You can run etcd on a laptop or in a simple cloud system to try it out. It’s highly rec­om­mend­ed to use an SSD, because etcd writes data to the hard disk. For pro­duc­tion, refer to the guide­lines in the official doc­u­men­ta­tion.

Ad­van­tages of etcd

As well as ensuring that ap­pli­ca­tions are stable, etcd offers numerous other ad­van­tages:

  • Full repli­ca­tion: The entire store is available on each node in the cluster.
  • High avail­abil­i­ty: etcd databases are designed to avoid single points of failure if hardware or network issues arise.
  • Con­sis­ten­cy: Each read returns the latest write access across all hosts.
  • Ease of use: etcd has a well-defined, user-friendly API (gRPC) that is based on REST and JSON.
  • Security: etcd au­to­mat­i­cal­ly im­ple­ments secure transfers via SSL/TLS and offers optional client cer­tifi­cate au­then­ti­ca­tion.
  • Speed: etcd has a base speed of 10,000 writes per second.
  • Re­li­a­bil­i­ty: The Raft algorithm ensures that the store is always dis­trib­uted correctly.

An etcd example: The key-value store in practice

De­vel­op­ers im­ple­ment­ed etcd in Ku­ber­netes in 2014, leading to a rapid expansion of the etcd community.

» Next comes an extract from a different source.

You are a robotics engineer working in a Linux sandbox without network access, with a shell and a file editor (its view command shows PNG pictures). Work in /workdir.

Cloud providers like AWS, Google Cloud Platform, and Azur followed suit and suc­cess­ful­ly in­te­grat­ed etcd in their pro­duc­tion en­vi­ron­ments.

But let’s go back to the first etcd example, Ku­ber­netes. Ku­ber­netes itself is a dis­trib­uted system that runs on a cluster of several machines. This means it has a lot to gain from a dis­trib­uted data store like etcd that keeps critical data safe. Within Ku­ber­netes, the etcd database acts as the primary data store that contains the con­fig­u­ra­tion data, status, and metadata. When changes are requested, etcd makes sure that all the nodes in the Ku­ber­netes cluster can read and write the data. At the same time, it uses a “watch function” to monitor the actual and ideal state of the system. If the two states diverge, Ku­ber­netes makes the necessary changes to reconcile them.

Note

The “kubectl” command retrieves read values from the etcd database, and changes made with “kubectl apply” create or update entries in the etcd store. System crashes also au­to­mat­i­cal­ly change values in etcd.